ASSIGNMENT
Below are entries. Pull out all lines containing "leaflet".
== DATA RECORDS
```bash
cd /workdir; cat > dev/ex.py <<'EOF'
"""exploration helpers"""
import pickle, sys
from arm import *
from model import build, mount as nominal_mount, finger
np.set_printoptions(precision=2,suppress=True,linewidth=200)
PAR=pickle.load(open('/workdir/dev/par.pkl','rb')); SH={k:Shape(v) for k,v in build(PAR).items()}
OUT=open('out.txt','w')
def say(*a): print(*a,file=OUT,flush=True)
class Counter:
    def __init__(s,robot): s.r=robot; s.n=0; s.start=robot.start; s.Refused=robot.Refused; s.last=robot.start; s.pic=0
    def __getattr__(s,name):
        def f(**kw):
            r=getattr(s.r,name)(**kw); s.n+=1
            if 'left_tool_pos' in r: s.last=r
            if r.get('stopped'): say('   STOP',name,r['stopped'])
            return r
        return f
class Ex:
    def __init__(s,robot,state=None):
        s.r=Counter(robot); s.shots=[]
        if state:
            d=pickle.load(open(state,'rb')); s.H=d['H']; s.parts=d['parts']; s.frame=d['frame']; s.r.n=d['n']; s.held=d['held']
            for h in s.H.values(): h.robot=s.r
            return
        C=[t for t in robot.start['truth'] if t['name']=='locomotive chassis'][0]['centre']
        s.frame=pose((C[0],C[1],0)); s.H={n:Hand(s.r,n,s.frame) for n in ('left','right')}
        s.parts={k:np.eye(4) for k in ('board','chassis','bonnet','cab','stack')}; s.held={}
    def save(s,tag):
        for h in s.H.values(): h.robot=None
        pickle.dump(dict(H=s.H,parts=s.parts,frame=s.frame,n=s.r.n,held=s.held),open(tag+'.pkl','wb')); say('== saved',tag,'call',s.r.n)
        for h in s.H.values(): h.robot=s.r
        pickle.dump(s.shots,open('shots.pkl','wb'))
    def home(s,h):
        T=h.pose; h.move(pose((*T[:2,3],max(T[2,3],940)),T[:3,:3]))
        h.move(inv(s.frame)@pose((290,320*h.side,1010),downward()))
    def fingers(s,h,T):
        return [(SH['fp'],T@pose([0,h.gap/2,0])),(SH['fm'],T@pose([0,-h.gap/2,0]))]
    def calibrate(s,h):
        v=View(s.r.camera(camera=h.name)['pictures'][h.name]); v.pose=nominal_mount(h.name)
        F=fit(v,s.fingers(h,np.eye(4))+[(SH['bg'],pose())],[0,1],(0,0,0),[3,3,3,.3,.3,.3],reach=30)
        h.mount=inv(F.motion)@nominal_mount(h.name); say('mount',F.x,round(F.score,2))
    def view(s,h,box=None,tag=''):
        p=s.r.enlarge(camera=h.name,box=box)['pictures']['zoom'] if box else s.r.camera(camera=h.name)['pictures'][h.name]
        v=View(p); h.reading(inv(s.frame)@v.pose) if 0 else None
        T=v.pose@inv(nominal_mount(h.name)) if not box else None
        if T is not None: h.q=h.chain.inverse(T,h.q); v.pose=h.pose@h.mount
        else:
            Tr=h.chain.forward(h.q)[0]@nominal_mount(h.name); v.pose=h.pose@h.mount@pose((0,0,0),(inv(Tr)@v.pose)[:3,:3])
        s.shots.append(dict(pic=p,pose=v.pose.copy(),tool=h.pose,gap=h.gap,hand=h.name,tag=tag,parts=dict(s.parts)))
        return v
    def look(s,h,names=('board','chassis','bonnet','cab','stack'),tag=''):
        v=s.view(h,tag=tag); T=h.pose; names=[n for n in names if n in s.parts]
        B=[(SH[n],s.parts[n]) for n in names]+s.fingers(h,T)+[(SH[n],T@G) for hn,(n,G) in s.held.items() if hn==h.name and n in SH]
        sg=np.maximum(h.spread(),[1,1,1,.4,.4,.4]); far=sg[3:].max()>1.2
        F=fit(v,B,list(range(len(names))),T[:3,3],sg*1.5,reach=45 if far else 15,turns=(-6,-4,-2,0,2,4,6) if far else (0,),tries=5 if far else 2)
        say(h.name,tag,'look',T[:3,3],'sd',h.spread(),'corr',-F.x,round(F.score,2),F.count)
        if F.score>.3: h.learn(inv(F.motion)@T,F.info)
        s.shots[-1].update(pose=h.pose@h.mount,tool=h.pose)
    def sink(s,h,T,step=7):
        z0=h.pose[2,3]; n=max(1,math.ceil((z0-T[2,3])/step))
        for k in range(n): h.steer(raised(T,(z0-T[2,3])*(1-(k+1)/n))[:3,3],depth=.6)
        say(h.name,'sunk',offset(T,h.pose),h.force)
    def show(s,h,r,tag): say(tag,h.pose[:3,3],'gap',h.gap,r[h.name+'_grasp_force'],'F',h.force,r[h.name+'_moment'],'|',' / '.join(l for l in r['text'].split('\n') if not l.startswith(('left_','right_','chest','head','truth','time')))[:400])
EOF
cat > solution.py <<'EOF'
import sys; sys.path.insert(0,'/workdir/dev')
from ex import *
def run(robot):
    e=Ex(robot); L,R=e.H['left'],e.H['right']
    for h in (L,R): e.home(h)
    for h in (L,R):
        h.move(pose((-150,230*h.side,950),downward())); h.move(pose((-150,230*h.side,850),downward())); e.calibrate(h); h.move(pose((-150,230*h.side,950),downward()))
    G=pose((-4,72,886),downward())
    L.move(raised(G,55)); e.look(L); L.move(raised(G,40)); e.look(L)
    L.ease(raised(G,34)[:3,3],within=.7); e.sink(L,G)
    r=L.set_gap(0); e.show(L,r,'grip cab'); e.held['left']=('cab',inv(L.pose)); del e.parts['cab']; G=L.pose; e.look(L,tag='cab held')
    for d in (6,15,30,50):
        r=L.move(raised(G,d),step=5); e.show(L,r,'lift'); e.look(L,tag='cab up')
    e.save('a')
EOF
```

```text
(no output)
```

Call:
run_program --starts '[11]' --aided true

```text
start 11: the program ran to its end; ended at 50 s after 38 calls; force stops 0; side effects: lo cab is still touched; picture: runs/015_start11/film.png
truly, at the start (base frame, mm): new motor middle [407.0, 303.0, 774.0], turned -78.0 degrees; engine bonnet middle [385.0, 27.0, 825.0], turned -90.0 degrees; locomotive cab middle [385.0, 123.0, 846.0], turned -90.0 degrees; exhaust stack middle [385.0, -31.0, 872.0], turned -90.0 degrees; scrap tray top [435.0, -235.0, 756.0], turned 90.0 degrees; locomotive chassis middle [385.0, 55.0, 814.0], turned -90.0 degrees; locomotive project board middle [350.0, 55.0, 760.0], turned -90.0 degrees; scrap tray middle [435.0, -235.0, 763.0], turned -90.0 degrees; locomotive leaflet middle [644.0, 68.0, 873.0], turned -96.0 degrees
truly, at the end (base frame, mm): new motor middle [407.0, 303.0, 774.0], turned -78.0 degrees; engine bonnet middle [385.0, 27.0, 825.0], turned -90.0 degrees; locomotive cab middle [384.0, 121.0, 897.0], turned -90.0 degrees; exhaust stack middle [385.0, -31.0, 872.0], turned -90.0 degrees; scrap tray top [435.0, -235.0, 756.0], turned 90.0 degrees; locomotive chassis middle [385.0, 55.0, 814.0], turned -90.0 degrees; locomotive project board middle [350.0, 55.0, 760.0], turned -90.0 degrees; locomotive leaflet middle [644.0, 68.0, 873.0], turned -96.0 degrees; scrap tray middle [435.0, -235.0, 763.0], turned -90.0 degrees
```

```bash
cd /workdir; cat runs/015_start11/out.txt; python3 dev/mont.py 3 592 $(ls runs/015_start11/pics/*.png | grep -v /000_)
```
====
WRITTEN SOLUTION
truly, at the start (base frame, mm): new motor middle [407.0, 303.0, 774.0], turned -78.0 degrees; engine bonnet middle [385.0, 27.0, 825.0], turned -90.0 degrees; locomotive cab middle [385.0, 123.0, 846.0], turned -90.0 degrees; exhaust stack middle [385.0, -31.0, 872.0], turned -90.0 degrees; scrap tray top [435.0, -235.0, 756.0], turned 90.0 degrees; locomotive chassis middle [385.0, 55.0, 814.0], turned -90.0 degrees; locomotive project board middle [350.0, 55.0, 760.0], turned -90.0 degrees; scrap tray middle [435.0, -235.0, 763.0], turned -90.0 degrees; locomotive leaflet middle [644.0, 68.0, 873.0], turned -96.0 degrees
truly, at the end (base frame, mm): new motor middle [407.0, 303.0, 774.0], turned -78.0 degrees; engine bonnet middle [385.0, 27.0, 825.0], turned -90.0 degrees; locomotive cab middle [384.0, 121.0, 897.0], turned -90.0 degrees; exhaust stack middle [385.0, -31.0, 872.0], turned -90.0 degrees; scrap tray top [435.0, -235.0, 756.0], turned 90.0 degrees; locomotive chassis middle [385.0, 55.0, 814.0], turned -90.0 degrees; locomotive project board middle [350.0, 55.0, 760.0], turned -90.0 degrees; locomotive leaflet middle [644.0, 68.0, 873.0], turned -96.0 degrees; scrap tray middle [435.0, -235.0, 763.0], turned -90.0 degrees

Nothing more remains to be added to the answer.